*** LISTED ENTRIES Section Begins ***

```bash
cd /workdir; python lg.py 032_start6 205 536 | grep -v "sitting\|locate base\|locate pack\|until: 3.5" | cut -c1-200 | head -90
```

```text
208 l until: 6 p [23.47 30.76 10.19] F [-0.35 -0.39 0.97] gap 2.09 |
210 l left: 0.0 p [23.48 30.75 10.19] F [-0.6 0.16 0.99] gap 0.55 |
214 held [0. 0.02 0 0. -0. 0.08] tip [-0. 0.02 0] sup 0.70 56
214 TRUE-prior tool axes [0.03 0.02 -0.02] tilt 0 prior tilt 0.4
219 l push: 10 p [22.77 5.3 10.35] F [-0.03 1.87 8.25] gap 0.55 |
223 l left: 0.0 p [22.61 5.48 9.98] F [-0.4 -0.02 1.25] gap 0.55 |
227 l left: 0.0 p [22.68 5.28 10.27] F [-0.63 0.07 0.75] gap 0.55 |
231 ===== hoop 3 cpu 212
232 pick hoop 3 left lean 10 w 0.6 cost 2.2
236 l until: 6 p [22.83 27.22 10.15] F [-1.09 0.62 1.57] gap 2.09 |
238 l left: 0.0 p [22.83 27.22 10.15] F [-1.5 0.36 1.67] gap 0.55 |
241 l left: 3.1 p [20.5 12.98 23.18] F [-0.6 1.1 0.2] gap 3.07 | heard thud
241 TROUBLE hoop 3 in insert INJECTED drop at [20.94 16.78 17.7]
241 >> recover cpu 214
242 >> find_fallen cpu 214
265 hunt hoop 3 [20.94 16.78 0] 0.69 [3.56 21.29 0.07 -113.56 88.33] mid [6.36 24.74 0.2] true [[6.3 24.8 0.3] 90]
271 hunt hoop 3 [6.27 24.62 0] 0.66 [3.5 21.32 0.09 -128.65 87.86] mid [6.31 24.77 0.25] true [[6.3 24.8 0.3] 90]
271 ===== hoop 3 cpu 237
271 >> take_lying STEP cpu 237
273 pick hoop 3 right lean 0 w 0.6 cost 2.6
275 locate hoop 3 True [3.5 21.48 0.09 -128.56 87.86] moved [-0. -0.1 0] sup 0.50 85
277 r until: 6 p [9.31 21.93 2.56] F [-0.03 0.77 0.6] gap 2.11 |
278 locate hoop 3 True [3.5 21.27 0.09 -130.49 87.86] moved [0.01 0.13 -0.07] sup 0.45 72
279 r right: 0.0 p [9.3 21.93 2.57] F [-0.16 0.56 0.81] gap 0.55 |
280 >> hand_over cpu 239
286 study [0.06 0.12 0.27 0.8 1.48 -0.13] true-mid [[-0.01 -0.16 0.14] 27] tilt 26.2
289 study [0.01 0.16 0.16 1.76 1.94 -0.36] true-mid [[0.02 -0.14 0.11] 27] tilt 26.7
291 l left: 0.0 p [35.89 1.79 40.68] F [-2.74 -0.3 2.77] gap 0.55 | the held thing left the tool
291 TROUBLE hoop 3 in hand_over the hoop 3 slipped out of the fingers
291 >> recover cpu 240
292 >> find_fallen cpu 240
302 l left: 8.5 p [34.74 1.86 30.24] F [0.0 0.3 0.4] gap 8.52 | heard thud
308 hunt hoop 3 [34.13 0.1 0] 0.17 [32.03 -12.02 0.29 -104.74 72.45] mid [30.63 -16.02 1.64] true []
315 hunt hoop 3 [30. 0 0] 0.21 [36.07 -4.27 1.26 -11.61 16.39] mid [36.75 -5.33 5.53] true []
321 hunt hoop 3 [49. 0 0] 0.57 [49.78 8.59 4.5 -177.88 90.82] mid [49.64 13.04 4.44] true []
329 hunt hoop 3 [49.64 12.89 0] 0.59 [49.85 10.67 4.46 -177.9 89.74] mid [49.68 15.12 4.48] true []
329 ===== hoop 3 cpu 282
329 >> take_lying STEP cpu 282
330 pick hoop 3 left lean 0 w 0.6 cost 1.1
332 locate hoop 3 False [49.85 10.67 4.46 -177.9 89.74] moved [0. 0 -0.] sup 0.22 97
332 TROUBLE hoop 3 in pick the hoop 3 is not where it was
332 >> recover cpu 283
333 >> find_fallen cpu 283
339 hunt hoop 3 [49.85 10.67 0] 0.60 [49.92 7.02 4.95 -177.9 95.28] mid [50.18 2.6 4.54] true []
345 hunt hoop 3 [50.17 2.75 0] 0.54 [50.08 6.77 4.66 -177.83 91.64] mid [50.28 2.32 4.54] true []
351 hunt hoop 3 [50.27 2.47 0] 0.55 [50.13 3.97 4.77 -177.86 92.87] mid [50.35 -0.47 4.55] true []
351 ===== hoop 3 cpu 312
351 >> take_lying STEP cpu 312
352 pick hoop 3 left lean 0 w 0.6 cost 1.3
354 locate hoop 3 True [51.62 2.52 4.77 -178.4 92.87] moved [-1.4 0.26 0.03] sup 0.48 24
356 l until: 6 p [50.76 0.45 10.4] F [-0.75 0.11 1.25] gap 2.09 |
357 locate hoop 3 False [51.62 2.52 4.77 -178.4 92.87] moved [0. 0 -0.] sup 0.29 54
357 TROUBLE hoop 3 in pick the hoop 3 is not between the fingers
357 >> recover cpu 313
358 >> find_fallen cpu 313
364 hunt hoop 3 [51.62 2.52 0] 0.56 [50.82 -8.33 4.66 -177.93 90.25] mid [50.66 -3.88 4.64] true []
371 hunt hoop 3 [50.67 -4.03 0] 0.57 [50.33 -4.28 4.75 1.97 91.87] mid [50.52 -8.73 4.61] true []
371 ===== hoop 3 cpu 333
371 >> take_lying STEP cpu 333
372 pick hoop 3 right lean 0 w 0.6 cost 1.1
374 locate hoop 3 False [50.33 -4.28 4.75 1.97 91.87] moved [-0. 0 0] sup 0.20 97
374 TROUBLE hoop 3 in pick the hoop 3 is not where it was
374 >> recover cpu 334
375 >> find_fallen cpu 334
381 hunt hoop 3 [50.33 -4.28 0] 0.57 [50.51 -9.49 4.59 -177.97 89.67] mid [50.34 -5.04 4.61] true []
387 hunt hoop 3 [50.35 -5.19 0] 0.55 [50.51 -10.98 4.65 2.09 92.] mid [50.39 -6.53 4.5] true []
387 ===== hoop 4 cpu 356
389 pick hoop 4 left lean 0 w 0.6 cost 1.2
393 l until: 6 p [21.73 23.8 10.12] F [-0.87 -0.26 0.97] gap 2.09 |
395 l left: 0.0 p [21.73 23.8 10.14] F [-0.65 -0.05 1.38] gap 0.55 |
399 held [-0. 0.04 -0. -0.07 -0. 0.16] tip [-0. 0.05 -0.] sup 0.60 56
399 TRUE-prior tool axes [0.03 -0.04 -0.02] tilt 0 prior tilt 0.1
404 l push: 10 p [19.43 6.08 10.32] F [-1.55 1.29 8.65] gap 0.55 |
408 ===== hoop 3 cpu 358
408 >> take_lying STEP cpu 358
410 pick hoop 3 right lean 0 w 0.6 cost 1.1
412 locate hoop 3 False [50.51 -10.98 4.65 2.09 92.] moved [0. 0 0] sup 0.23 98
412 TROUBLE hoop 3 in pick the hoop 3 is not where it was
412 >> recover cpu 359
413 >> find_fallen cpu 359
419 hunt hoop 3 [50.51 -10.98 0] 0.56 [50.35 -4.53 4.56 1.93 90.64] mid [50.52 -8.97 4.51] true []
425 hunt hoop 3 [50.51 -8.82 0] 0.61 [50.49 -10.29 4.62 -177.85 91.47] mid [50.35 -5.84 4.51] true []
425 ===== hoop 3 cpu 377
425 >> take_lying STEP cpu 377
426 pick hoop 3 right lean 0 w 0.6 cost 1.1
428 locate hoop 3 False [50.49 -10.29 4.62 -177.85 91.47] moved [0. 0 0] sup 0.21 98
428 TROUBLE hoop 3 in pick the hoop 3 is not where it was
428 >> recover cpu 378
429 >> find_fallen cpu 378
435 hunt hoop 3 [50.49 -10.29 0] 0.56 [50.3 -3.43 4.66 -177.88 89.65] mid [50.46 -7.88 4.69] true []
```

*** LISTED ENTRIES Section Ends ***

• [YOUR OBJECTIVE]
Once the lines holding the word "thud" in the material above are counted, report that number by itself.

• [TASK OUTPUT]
2